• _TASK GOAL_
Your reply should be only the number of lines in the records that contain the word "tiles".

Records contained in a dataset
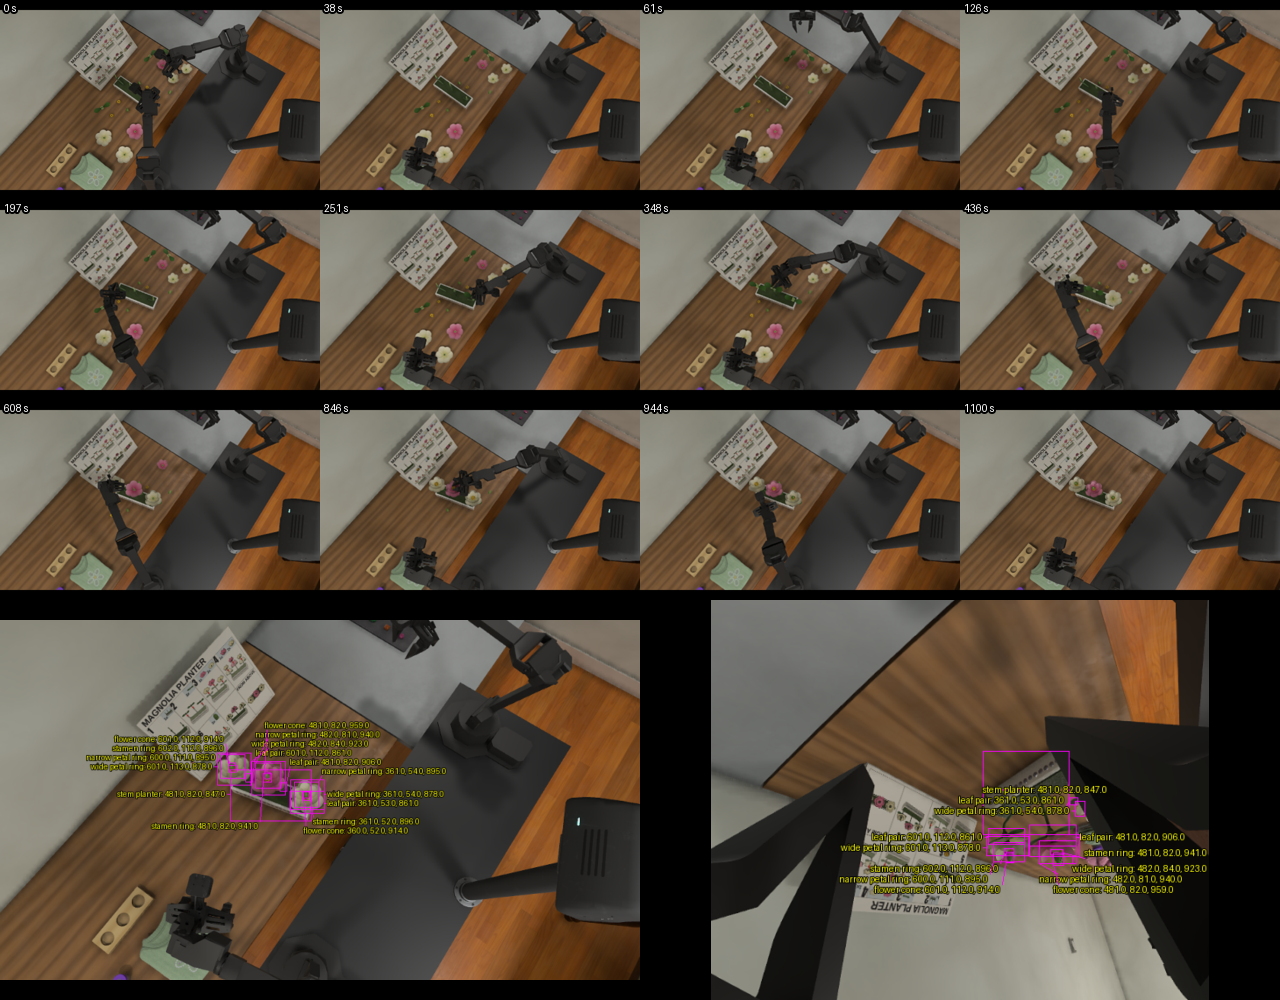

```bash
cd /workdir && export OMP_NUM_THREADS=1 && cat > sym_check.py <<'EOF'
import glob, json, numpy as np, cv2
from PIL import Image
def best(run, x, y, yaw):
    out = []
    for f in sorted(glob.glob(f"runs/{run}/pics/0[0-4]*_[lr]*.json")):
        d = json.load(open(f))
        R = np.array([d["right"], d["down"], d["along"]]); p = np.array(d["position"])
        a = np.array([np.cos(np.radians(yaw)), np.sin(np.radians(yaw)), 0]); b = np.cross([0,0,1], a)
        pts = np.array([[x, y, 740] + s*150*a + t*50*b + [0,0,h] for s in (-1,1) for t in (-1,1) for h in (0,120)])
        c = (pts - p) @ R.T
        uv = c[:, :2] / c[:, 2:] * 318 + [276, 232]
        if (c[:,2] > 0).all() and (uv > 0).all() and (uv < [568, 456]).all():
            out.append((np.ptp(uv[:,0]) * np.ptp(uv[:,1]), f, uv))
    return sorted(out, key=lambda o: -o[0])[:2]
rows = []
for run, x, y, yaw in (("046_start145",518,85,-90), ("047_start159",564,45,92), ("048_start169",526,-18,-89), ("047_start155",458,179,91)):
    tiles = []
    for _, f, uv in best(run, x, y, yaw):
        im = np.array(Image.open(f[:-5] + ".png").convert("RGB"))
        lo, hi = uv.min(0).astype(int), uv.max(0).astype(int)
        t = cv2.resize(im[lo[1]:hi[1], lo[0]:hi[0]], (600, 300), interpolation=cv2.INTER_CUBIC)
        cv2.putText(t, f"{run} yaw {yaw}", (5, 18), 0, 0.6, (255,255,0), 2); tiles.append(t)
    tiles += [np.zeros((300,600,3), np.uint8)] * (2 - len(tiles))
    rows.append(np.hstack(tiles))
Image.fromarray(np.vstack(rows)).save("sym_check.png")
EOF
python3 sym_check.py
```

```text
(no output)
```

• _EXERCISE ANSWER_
4